Building Blocks Of Pharmaceutical Traceability
The Drug Quality and Security Act (DQSA), was enacted by the United States Congress on November 27, 2013. Title 2 of DQSA, The Drug Supply Chain Security Act (DSCSA), outlines steps to achieve an interoperable system by electronically tracing products at every level to identify and trace prescription drugs as they are distributed in the United States.
The main aim of this act was to enhance FDA’s ability to protect consumers from exposure to drugs that may be counterfeit, stolen, contaminated, or in any way harmful. As such, the DSCSA has set off a series of changes for companies all along the pharmaceutical supply chain. According to the act, by November 2023 a unit-level traceability system is expected to be in place.
GS1 US defines traceability in healthcare as the process “that enables you to see the movement of prescription drugs or medical devices across the supply chain. You can trace back to identify the history of transfers and locations of a product, from the point of manufacture onwards. You can also track forwards to see the intended route of the product towards the point of care”.
The DSCA has defined an end and now it is the responsibility of the trading partners to figure out how they’re going to meet those requirements to achieve the means to that end. To understand the basics of what needs to be done to achieve the levels of traceability laid down by the DSCSA, let’s look at the three major keystones of traceability,
Serialization
The first part is serialization which refers to the establishment of a unique identity for a drug product at the smallest saleable unit across one or more packaging levels of that product.
Track and Trace
Tracking is oftentimes looked at as a forward view – where the product is right now, and capturing the information as it moves through the supply chain.
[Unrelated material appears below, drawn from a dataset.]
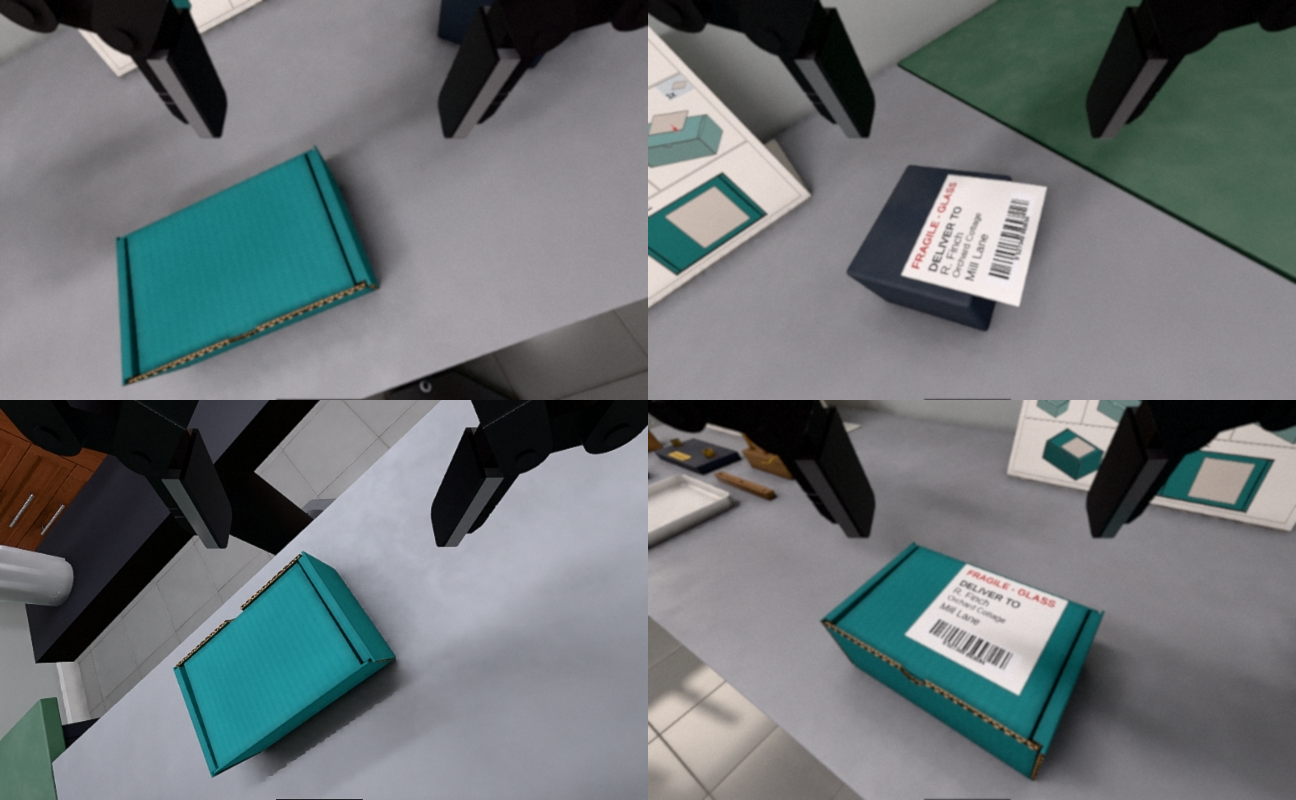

Tracing can be more of a historic view – where the product has been, or who has owned it. Tracing helps us understand changes of ownership and allows us to go back to a certain point in the product life cycle.
Verification
After establishing a unique identity to a product and traceability of transactions associated with the product, it is imperative that the system verifies information about the products and transactions at one or more places in the supply chain. Verification is more about regulation, and laws will have requirements to verify the serial number and transaction history of the products.
Benefits of Traceability In Pharma
It is critical to have a system that can record data at every stage of the production process. Aside from providing real-time insights into the manufacturing process, traceability also offers other benefits such as,
- Implementing processes required to ensure regulatory compliance becomes much simpler with a traceability system in place since it helps perform audits at different stages.
- It allows the organization to recall specific products in case a non-conforming event comes to notice.
- Incorporating traceability processes within a workflow can improve stock control since it assists in reducing scrap, managing expiring stock, and consequently improving profitability.
- Having a traceability system in place also works as a value-add leading to better working relationships with suppliers and customers.
Final Takeaway
Brian Daledien, VP of Industry Marketing, Tracelink, defines traceability as “the information about the products and their journey – from inception to the patient”. In the pharmaceutical industry, traceability has three main benefits; it increases supply chain visibility, improves quality control systems, and reduces the risk of introducing counterfeit medication into the market. As suppliers are solely responsible for the end product, traceability is incredibly important for a number of reasons.